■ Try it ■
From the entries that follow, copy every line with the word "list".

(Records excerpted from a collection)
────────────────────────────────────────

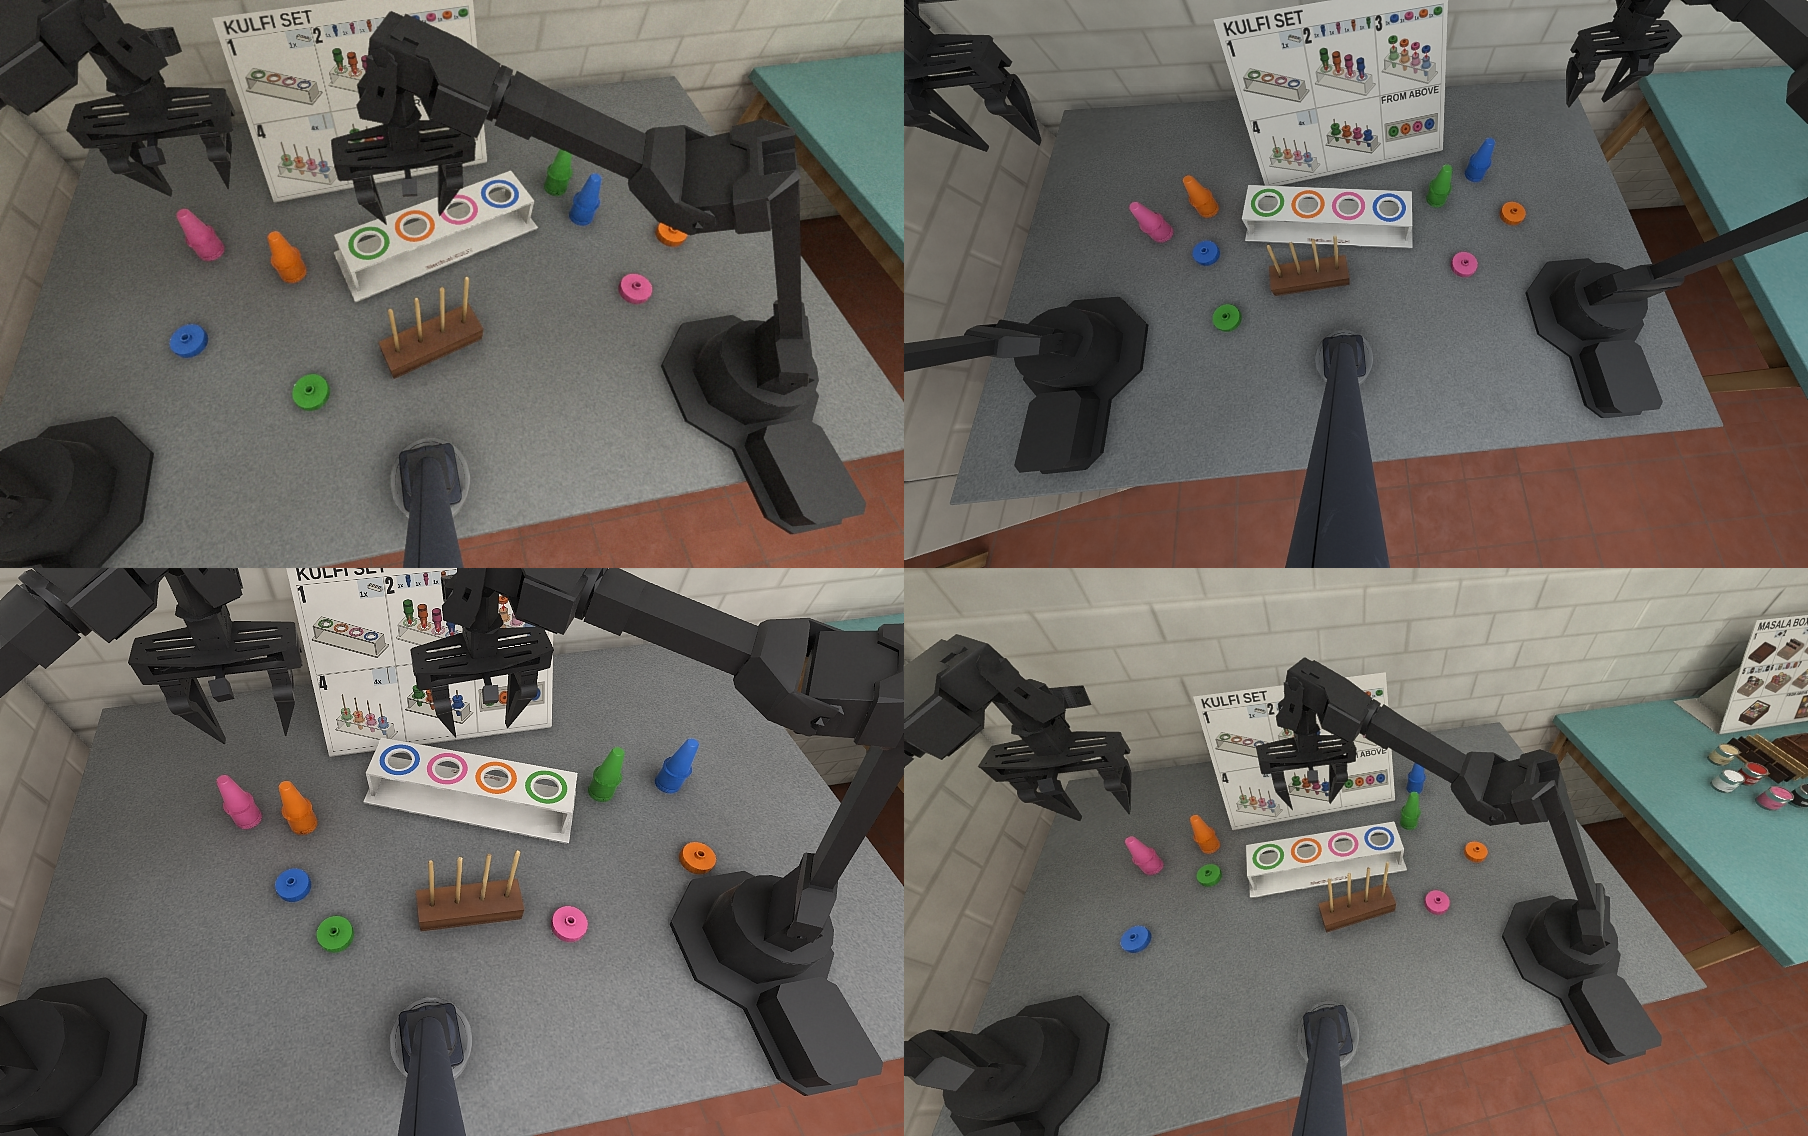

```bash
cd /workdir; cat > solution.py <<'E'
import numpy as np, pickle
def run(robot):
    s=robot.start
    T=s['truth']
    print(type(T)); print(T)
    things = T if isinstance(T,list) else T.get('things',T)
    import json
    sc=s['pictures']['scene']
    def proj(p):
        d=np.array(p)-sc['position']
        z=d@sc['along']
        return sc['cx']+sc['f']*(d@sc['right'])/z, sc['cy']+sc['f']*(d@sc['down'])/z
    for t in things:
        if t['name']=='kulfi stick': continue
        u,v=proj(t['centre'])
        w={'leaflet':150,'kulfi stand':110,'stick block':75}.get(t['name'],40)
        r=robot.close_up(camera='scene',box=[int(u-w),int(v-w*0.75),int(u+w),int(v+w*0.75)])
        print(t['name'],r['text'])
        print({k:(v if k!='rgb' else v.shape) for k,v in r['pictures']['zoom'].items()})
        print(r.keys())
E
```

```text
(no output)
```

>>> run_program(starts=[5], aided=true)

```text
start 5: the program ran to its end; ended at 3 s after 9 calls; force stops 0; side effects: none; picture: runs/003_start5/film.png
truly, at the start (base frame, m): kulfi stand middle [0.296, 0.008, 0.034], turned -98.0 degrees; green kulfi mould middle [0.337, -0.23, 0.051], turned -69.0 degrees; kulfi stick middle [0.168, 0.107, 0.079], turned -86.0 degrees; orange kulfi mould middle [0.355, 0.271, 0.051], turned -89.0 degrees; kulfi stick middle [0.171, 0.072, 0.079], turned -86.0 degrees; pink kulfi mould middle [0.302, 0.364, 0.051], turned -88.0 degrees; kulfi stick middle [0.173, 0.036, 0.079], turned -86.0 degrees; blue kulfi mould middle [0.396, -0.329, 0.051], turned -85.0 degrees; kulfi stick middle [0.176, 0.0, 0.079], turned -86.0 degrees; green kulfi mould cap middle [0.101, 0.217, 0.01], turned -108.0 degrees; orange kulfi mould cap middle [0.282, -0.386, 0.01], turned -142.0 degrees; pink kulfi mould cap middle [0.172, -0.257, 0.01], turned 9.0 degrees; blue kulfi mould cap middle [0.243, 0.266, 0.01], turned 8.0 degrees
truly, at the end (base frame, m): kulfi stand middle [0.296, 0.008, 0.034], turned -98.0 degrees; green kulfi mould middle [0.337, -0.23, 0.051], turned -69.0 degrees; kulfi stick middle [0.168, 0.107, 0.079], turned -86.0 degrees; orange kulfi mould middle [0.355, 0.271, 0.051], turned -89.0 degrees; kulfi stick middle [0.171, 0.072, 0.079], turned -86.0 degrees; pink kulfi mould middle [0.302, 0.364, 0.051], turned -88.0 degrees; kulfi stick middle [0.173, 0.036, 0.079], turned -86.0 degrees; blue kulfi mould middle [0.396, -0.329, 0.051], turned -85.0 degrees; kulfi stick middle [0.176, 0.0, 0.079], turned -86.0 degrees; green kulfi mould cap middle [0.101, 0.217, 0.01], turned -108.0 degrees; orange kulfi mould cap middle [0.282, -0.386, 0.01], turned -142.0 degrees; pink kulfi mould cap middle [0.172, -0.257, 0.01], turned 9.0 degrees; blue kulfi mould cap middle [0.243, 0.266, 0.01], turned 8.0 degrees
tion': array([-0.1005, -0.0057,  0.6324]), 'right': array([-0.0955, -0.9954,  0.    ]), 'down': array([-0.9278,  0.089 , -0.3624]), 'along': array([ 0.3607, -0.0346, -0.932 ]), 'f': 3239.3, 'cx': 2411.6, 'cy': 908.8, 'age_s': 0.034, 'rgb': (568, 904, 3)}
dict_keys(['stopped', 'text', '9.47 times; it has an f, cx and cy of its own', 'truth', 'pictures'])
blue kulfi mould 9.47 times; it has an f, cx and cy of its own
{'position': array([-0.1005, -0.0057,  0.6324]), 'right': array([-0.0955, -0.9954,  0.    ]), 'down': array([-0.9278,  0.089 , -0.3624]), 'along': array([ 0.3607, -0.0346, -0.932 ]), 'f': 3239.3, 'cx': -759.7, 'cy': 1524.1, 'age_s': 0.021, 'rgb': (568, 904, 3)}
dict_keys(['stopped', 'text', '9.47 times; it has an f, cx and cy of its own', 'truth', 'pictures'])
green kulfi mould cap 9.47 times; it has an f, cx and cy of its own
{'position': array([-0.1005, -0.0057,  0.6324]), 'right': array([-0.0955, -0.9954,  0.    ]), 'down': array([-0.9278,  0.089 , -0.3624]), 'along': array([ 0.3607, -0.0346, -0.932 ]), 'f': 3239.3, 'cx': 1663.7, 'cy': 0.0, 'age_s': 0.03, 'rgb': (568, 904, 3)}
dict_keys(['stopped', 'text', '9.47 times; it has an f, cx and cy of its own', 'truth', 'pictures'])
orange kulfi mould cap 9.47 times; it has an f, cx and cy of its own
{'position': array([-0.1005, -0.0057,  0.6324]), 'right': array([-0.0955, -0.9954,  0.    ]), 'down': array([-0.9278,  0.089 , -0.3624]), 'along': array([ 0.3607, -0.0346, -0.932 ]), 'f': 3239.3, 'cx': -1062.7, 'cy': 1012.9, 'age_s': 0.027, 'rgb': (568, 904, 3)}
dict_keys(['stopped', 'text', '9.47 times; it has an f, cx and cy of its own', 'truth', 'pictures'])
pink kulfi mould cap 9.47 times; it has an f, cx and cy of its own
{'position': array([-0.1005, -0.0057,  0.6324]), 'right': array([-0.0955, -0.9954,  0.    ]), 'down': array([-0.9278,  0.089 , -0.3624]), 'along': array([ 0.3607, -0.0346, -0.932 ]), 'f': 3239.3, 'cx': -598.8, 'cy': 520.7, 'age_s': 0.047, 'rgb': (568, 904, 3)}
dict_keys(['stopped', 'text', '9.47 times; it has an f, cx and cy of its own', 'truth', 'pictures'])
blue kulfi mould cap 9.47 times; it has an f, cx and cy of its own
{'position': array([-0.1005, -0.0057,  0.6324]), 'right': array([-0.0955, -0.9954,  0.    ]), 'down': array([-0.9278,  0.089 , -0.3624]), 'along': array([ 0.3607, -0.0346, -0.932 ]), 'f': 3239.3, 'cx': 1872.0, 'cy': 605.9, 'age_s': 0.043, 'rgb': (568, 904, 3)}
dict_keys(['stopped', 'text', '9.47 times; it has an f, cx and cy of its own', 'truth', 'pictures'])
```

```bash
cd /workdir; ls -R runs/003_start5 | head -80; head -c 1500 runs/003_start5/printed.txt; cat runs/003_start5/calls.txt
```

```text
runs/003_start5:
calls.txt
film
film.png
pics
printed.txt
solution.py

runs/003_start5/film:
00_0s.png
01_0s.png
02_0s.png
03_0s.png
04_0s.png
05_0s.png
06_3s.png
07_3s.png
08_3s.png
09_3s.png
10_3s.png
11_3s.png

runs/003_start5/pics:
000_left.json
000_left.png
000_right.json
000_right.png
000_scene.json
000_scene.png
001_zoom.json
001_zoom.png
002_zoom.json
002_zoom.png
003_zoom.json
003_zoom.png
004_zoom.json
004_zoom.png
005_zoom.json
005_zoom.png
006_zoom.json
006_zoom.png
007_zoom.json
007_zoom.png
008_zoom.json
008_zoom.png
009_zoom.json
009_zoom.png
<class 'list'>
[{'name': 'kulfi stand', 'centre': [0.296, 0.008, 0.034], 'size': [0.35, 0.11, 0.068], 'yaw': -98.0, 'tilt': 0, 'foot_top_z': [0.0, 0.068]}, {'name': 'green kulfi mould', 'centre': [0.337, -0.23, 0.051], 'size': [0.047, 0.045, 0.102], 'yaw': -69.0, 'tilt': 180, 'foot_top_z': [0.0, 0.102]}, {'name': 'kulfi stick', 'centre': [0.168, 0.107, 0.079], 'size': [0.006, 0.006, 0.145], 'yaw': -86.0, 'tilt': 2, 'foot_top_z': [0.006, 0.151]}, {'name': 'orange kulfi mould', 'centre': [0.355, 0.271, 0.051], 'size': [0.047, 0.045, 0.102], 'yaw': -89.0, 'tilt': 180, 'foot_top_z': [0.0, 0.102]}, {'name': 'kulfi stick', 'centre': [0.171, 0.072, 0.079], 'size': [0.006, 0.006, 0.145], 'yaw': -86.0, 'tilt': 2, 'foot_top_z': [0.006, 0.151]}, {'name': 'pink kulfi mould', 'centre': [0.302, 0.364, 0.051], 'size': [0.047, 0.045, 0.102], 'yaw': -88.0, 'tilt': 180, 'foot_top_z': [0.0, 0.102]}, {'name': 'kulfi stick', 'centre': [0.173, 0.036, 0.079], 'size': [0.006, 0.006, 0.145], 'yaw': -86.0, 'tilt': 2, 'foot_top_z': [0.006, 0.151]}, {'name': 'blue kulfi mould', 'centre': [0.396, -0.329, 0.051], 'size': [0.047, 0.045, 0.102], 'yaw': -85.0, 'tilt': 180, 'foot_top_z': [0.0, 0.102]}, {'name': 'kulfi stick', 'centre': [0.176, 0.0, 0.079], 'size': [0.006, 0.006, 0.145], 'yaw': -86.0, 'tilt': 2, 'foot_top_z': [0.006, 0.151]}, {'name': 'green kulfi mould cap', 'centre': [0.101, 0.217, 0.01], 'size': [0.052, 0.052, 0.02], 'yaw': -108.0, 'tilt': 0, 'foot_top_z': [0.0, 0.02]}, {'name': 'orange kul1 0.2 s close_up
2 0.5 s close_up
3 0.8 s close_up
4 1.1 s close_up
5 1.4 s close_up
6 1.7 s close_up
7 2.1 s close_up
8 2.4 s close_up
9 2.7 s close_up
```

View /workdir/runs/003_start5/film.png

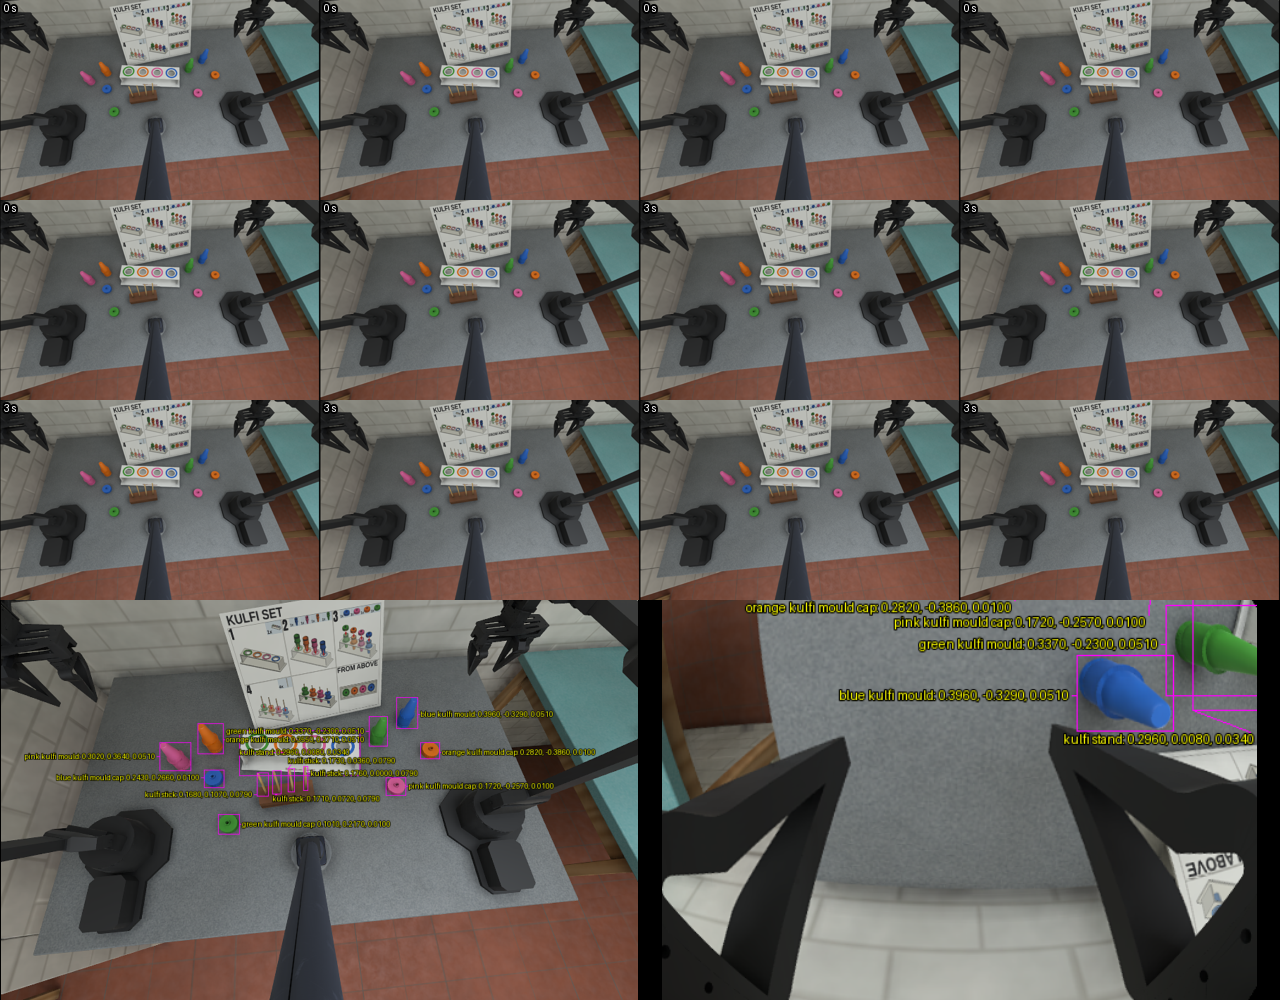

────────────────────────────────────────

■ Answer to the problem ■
    things = T if isinstance(T,list) else T.get('things',T)
<class 'list'>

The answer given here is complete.